Audiovisually, The Conjuring is the Four Seasons Hotel of horror films. That is a compliment. Every moment of this 112-minute ghost story invites you to luxuriate in it. Every shot is rich, layered and inviting; each zoom and pan seems to have been calibrated and honed just so. The production design is nothing short of a wonder, and the bumps and creaks on the soundtrack are arranged so precisely that I can only imagine the superhuman effort this required. The movie confirms James Wan as one of our greatest classical genre stylists: he directs his gorgeous, graceful films as if composing a symphony.
And yet The Conjuring is my least favorite of Wan’s films since he made his first big splash with the goofy and budget-constrained Saw. The ghost story it tells is ultimately so familiar – so paint-by-numbers down to the little girl’s invisible friend and the exorcism with Latin shouting – that it never feels truly dangerous. Forty-five minutes in, I was so confident that the movie would not offer any real surprises that I relaxed my grip on my armrests and turned to admiring the sound design and camerawork.

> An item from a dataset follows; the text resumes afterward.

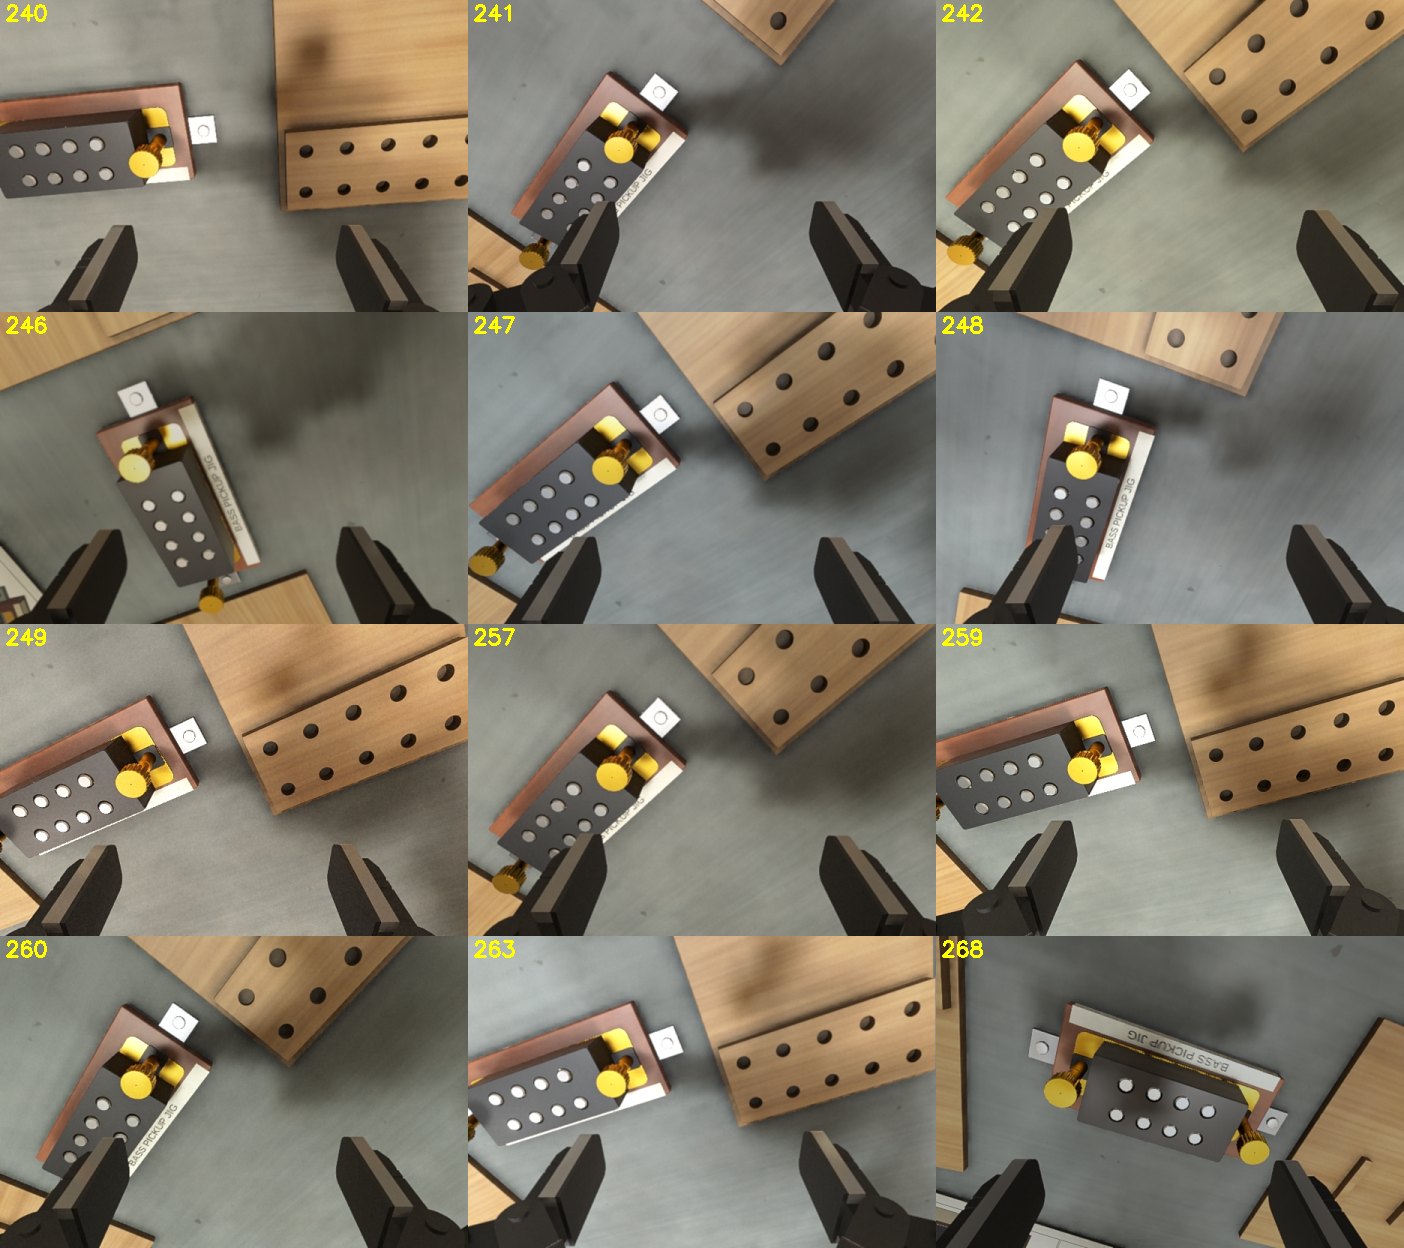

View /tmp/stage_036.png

Don’t get me wrong — the film has eeriness to spare. Wan knows better than almost anyone on the market how to orchestrate a good jump, and how to make you want very badly to look away from the screen as you wait for something to appear in a mirror or to peek out of the darkness. It helps that the haunted house in which the “true” events of the film take place is such a marvelous set, rustic in a way prosaic enough to be believable. There is (of course) a secret cellar, and I loved how it’s dilapidated and cobwebby enough to be creepy, but not so done-up as to look like the obvious trope that it is. And there is (of course!) an ominous half-broken music box that could have been just an arbitrary horror movie object but is instead something beautiful, tactile, with its faded paint and rusty hinges. It’s this sort of painstaking attention to detail that sets Wan’s films apart.
And so I appreciated these things, and my spine duly tingled. But on a screenplay level, The Conjuring is a little too rote to approach the sort of holy-shit-I-want-to-leave terror and dread that made Wan’s Insidious such a singular roller coaster ride. There’s an unfortunate sense of going through the motions — here’s an old piano; there’s a dark closet; oh the pictures fell off the wall; how ’bout an exorcism — and though the gears may be gorgeous, it’s a problem that you can see them turning. As the film tells its vague, bare-bones story of vengeful ghosts and demonic possession, it starts to feel like nothing is really at stake. These are just random movie demons terrorizing some characters put there to be terrorized.
The Conjuring is only the second film Wan has made without the collaboration of his writing partner Leigh Whanell, though it still indulges in their joint obsession with spirals and creepy puppets. It feels very much like Wan did his level best with a script that didn’t have a ton going for it. In the hands of your average hack, it would have been a generic bore. In Wan’s, it’s a hollow thing of beauty.